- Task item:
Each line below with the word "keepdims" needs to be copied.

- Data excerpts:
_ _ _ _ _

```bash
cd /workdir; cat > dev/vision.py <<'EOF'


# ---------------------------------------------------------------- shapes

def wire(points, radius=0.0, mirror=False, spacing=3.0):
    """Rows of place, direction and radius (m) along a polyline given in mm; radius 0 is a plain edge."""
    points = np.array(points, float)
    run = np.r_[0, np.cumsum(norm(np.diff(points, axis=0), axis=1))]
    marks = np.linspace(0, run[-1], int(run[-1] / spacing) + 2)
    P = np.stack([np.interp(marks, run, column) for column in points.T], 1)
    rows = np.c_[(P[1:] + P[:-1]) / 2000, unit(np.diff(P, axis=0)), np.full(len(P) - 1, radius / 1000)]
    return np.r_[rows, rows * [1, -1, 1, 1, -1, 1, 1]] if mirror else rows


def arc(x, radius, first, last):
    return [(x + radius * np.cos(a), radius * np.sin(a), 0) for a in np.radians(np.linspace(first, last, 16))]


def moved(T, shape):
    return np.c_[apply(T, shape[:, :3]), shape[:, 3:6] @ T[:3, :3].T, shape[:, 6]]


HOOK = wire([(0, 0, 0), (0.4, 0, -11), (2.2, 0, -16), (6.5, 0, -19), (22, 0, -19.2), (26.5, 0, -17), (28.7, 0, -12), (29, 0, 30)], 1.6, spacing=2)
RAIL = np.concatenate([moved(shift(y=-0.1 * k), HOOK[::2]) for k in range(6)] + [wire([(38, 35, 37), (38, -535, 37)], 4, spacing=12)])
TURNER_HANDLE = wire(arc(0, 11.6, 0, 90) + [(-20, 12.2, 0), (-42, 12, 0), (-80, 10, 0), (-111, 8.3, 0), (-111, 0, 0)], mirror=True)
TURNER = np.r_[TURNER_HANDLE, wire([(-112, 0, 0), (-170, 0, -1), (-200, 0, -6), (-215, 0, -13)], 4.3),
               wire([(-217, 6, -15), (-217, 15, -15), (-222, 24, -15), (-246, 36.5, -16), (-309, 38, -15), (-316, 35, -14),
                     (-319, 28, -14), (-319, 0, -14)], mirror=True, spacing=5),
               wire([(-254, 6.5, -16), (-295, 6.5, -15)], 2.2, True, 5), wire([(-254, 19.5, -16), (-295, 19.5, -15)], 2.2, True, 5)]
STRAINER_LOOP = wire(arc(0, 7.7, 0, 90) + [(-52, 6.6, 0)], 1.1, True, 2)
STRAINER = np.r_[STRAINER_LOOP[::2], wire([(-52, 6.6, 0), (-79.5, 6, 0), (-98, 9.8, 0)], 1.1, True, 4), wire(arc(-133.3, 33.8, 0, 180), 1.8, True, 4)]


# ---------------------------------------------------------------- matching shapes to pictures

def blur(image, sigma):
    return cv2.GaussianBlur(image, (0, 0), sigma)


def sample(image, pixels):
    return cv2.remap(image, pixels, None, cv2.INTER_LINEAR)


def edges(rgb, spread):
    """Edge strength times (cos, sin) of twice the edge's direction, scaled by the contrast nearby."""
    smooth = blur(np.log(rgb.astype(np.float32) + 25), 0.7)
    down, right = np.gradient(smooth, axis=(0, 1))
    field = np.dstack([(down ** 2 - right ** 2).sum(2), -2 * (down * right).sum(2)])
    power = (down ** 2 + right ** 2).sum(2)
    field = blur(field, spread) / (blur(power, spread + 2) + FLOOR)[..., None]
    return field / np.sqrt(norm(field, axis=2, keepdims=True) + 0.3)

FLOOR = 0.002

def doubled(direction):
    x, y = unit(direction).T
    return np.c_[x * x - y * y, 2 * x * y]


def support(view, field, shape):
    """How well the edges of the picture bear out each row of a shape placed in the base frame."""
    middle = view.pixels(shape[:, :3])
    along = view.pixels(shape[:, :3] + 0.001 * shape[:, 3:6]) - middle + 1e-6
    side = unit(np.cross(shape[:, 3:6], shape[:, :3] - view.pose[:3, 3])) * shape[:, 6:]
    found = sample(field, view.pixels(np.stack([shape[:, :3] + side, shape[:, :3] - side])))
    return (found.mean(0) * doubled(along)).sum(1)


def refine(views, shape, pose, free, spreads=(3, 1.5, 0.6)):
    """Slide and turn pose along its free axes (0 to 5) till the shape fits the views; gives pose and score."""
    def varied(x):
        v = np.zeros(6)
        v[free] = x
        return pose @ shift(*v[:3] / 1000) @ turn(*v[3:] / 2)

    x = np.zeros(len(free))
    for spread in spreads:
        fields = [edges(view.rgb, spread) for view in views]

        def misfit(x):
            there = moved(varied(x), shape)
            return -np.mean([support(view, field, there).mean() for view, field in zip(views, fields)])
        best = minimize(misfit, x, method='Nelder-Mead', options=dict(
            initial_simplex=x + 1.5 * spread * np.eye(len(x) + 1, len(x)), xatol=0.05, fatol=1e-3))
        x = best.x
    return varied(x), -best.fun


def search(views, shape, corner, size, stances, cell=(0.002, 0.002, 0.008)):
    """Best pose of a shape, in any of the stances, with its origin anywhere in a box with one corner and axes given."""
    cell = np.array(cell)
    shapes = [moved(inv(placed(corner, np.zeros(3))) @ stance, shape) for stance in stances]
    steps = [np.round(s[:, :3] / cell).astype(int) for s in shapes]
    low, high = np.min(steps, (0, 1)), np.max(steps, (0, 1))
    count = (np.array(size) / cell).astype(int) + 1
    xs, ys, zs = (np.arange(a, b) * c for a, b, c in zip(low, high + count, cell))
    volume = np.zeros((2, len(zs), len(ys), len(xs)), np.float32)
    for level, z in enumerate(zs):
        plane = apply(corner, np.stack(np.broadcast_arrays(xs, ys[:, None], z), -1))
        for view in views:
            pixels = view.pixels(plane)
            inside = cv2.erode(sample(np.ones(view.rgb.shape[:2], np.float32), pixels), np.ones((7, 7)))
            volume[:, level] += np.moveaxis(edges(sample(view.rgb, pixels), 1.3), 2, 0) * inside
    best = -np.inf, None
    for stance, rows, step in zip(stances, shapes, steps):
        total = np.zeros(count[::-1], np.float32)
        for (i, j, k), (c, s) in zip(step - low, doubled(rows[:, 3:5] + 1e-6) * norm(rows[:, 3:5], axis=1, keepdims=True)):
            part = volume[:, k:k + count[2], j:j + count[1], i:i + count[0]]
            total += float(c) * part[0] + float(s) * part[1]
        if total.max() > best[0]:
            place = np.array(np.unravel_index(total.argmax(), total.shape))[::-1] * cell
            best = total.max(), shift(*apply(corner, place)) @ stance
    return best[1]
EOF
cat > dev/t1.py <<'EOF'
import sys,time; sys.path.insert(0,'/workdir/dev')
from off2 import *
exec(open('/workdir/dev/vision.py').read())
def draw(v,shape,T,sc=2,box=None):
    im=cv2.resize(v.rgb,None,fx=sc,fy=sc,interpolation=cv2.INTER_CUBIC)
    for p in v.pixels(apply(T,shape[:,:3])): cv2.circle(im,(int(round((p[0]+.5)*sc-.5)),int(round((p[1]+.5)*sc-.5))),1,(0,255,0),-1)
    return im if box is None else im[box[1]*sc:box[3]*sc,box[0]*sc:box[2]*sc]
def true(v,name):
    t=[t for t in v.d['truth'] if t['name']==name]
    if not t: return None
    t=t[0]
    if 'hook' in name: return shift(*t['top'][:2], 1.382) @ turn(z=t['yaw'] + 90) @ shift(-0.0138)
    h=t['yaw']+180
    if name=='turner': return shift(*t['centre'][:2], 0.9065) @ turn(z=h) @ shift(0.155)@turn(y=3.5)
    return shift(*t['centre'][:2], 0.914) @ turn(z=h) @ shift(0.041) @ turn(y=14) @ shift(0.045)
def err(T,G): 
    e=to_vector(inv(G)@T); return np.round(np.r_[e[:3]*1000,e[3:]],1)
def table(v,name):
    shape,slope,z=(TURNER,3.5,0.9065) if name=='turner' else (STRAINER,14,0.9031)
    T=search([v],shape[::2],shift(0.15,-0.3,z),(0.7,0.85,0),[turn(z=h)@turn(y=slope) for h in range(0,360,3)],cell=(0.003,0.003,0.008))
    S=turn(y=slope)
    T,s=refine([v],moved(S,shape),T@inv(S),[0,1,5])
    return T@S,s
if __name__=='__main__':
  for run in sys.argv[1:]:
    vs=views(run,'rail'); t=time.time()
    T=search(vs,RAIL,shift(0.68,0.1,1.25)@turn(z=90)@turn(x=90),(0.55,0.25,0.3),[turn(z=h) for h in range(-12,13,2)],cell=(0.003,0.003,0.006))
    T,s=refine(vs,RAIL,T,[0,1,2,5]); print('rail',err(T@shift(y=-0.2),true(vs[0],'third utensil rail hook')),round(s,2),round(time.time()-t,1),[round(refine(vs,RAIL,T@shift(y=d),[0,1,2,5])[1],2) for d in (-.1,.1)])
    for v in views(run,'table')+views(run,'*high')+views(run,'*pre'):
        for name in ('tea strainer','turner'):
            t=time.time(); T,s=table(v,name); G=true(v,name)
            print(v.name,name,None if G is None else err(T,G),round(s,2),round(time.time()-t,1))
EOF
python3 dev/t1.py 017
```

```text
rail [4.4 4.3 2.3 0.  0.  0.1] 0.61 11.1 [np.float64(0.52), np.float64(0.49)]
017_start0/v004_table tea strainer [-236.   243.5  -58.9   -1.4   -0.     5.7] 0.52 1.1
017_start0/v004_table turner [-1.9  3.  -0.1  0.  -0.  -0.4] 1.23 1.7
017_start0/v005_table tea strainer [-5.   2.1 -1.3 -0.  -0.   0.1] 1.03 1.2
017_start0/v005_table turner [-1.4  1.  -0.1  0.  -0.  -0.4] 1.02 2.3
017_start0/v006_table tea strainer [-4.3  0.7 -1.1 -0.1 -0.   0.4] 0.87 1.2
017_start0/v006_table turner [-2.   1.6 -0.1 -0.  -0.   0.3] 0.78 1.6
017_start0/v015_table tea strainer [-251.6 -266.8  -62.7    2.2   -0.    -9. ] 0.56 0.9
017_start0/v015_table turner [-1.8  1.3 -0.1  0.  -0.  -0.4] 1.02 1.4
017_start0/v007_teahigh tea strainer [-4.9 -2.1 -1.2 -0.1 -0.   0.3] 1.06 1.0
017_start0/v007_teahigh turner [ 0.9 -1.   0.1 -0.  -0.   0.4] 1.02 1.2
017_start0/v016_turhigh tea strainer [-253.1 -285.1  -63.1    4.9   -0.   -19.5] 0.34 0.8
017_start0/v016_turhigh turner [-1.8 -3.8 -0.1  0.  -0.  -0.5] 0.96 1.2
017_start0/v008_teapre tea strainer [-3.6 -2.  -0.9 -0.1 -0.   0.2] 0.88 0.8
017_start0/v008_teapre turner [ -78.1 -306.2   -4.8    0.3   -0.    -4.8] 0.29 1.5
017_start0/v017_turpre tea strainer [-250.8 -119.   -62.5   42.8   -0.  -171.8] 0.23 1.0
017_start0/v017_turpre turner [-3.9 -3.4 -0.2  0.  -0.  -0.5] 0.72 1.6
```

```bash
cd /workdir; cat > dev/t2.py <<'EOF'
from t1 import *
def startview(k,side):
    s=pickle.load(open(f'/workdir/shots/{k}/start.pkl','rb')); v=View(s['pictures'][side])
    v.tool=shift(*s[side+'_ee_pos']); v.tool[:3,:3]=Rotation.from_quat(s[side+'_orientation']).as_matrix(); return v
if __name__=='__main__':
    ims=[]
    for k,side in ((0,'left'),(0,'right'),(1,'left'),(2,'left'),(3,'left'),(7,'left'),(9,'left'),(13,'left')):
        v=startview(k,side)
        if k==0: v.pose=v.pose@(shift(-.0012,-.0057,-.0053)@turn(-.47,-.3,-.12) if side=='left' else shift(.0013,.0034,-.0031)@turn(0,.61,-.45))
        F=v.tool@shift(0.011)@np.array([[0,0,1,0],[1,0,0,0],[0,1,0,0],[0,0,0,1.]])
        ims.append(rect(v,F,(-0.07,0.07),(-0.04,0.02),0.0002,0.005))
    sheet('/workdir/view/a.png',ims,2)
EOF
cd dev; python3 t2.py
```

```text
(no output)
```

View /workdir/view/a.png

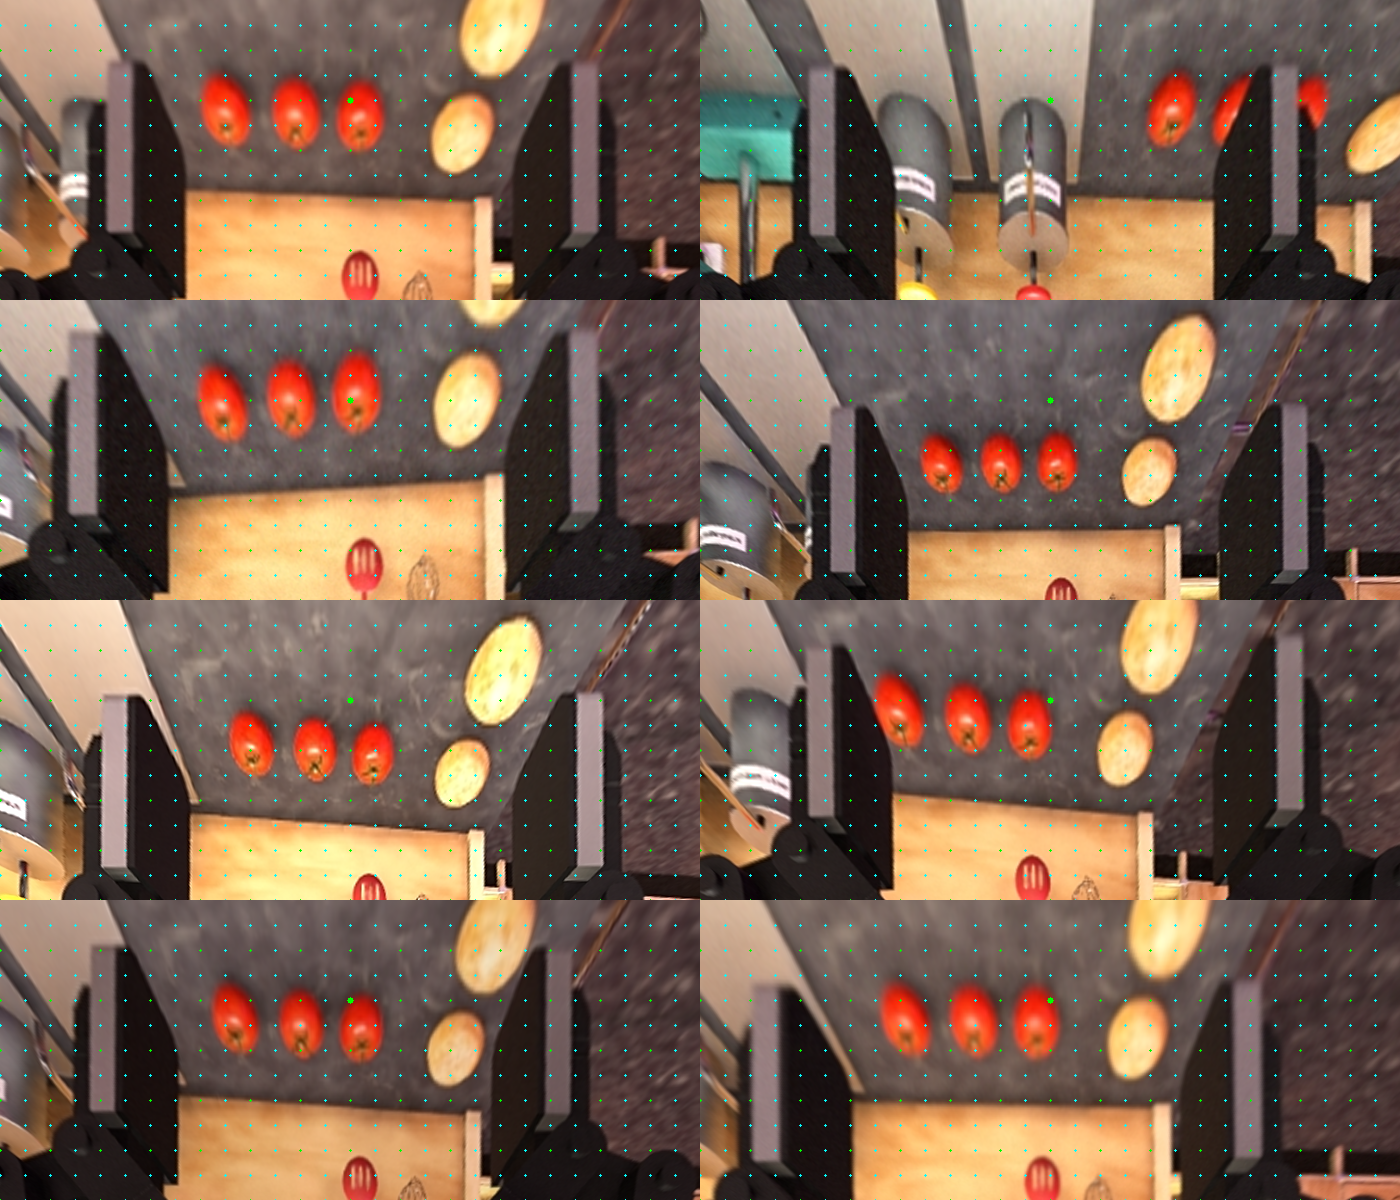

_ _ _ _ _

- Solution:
    return field / np.sqrt(norm(field, axis=2, keepdims=True) + 0.3)
        for (i, j, k), (c, s) in zip(step - low, doubled(rows[:, 3:5] + 1e-6) * norm(rows[:, 3:5], axis=1, keepdims=True)):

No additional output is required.